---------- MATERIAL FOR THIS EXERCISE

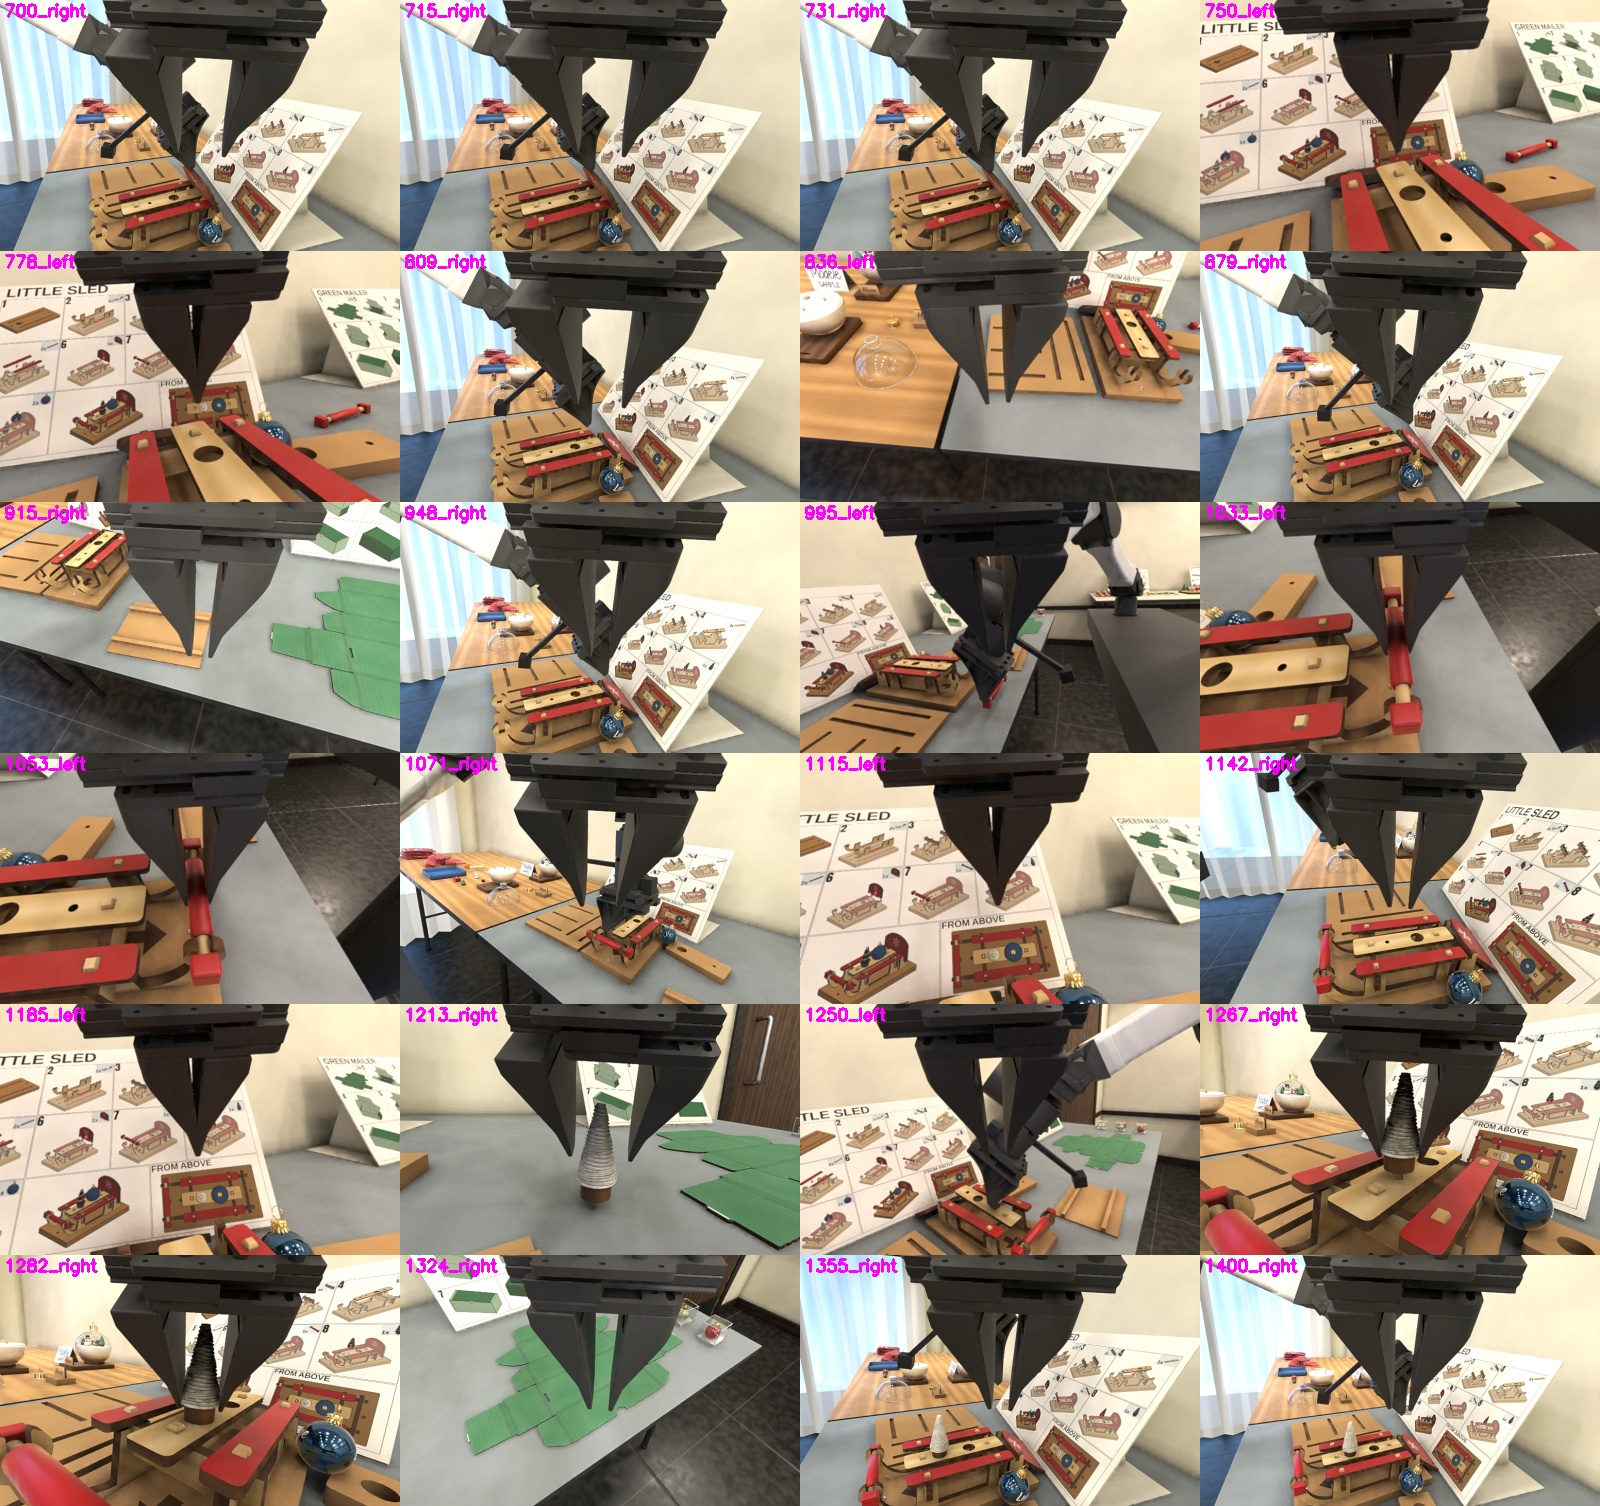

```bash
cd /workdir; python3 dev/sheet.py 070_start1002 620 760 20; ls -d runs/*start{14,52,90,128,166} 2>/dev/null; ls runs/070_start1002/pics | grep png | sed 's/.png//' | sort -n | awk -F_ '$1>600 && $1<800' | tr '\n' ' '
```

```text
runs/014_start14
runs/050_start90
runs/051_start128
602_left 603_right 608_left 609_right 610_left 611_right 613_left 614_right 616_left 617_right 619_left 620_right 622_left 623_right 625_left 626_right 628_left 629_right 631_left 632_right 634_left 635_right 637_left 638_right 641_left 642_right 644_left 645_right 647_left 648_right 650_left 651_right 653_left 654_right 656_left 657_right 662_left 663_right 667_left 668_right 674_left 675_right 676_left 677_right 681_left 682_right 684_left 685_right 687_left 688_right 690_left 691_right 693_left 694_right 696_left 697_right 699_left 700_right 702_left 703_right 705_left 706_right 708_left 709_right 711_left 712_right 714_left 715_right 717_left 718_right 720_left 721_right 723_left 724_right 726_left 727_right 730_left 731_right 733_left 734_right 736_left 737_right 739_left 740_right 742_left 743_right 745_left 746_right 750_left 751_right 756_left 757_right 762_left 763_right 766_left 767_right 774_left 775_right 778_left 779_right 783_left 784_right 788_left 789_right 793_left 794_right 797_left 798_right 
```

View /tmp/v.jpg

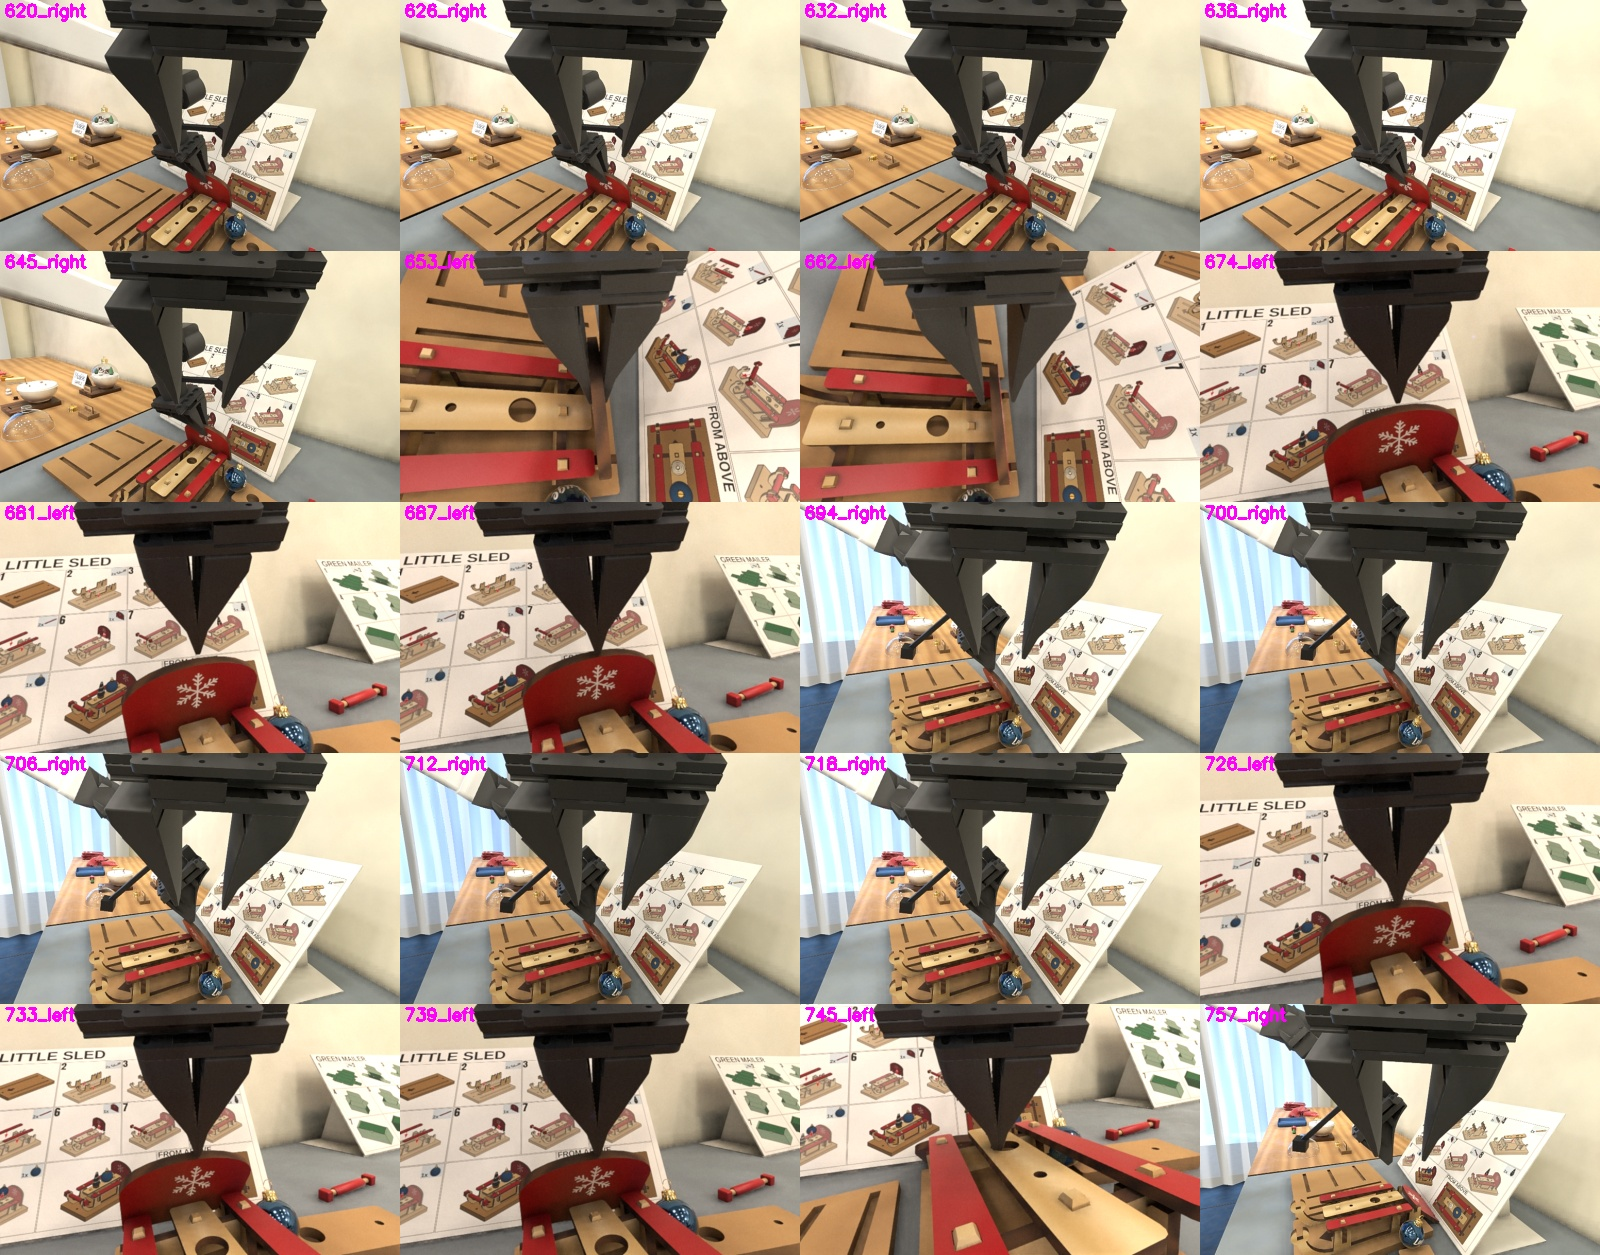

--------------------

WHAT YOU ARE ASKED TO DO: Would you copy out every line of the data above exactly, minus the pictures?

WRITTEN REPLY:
```bash
cd /workdir; python3 dev/sheet.py 070_start1002 620 760 20; ls -d runs/*start{14,52,90,128,166} 2>/dev/null; ls runs/070_start1002/pics | grep png | sed 's/.png//' | sort -n | awk -F_ '$1>600 && $1<800' | tr '\n' ' '
```

```text
runs/014_start14
runs/050_start90
runs/051_start128
602_left 603_right 608_left 609_right 610_left 611_right 613_left 614_right 616_left 617_right 619_left 620_right 622_left 623_right 625_left 626_right 628_left 629_right 631_left 632_right 634_left 635_right 637_left 638_right 641_left 642_right 644_left 645_right 647_left 648_right 650_left 651_right 653_left 654_right 656_left 657_right 662_left 663_right 667_left 668_right 674_left 675_right 676_left 677_right 681_left 682_right 684_left 685_right 687_left 688_right 690_left 691_right 693_left 694_right 696_left 697_right 699_left 700_right 702_left 703_right 705_left 706_right 708_left 709_right 711_left 712_right 714_left 715_right 717_left 718_right 720_left 721_right 723_left 724_right 726_left 727_right 730_left 731_right 733_left 734_right 736_left 737_right 739_left 740_right 742_left 743_right 745_left 746_right 750_left 751_right 756_left 757_right 762_left 763_right 766_left 767_right 774_left 775_right 778_left 779_right 783_left 784_right 788_left 789_right 793_left 794_right 797_left 798_right 
```

View /tmp/v.jpg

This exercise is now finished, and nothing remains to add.